Demonstration gegen rechte Hetze in Tettau 2017.

Demonstration gegen rechte Hetze in Tettau 2017.

(Foto: Timm Schamberger/dpa)

Die Zahl der Rechtsextremisten ist im vergangenen Jahr auf 2570 gestiegen. Das geht aus dem aktuellen Verfassungsschutzbericht hervor.

Rechtsextremismus stellt nach Ansicht des bayerischen Verfassungsschutzes aktuell die größte Gefahr für die innere Sicherheit und damit die "unmittelbarste Bedrohung" dar. Diese Einordnung bei der Vorstellung des Verfassungsschutzberichts 2019 am Freitag ist als Umdenken zu deuten; noch im Vorjahr hatte Innenminister Joachim Herrmann (CSU) islamistischen Terrorismus als größte Bedrohung benannt. Zwei Phänomene dürften der Neubewertung zugrunde liegen: Einerseits haben Taten wie die Ermordung des hessischen Politikers Walter Lübcke oder der Angriff auf die Synagoge in Halle eine "erhebliche Radikalisierung" gezeigt; verblendete Täter, so Herrmann, "schwingen sich zur Herren über Leben und Tod auf".

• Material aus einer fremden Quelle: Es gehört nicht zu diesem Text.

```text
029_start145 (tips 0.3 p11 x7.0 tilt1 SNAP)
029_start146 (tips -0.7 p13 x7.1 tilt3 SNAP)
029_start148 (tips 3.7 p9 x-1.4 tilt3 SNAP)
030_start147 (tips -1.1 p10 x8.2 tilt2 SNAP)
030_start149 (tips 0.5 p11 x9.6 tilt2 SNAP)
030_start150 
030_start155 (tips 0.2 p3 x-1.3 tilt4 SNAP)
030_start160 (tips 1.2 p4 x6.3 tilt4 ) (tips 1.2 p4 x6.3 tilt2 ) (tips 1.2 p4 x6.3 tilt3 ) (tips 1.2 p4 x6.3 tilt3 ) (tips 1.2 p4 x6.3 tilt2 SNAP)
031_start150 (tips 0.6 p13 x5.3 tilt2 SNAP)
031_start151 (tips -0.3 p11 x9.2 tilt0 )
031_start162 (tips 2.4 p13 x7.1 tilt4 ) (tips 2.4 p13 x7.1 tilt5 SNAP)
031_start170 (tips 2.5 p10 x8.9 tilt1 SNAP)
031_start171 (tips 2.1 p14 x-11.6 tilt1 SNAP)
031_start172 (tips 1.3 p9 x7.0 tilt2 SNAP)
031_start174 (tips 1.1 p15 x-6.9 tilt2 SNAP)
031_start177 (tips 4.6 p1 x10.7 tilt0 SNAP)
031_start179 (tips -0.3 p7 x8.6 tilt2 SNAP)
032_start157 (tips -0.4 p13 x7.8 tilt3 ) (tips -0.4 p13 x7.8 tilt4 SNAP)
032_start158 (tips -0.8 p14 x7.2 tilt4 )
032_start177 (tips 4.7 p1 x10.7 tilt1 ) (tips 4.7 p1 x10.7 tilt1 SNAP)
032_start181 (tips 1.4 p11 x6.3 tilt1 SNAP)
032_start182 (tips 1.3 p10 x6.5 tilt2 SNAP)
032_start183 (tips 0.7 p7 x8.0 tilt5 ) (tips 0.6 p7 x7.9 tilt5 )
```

Zudem ist das Personenpotenzial gewachsen, was auch daran liegt, dass erstmals der völkische "Flügel" der AfD und die Junge Alternative (JA) offiziell als rechtsextremistische Beobachtungsobjekte gelistet sind. Dennoch warnte der Minister vor Debatten, welcher Extremismusbereich "am schlimmsten" sei. Auch auf der anderen Seite seien "alle Hemmungen gefallen", es stehe zu befürchten, dass irgendwann ein Todesopfer auch aufgrund linksextremistischer Übergriffe zu beklagen sei. Zudem könnten Islamisten die Corona-Krise nutzen, um westliche Gesellschaften zu destabilisieren. Es gelte "zusammenstehen gegen den Hass, egal aus welcher Richtung".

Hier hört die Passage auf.